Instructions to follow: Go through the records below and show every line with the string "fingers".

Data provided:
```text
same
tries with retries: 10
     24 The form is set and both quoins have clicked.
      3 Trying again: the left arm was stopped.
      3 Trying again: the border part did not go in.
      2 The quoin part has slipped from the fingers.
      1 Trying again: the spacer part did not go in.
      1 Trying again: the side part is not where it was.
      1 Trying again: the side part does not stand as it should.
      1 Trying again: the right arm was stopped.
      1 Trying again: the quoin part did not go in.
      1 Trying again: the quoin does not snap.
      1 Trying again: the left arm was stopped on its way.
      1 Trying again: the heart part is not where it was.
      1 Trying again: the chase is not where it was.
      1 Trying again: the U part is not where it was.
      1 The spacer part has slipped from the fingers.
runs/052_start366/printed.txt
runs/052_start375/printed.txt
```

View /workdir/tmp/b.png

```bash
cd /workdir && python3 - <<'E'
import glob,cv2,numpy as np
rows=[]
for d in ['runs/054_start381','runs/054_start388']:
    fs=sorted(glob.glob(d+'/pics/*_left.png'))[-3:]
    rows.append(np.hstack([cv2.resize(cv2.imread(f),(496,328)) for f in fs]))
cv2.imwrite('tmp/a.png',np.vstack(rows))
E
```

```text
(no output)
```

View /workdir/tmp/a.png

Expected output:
      2 The quoin part has slipped from the fingers.
      1 The spacer part has slipped from the fingers.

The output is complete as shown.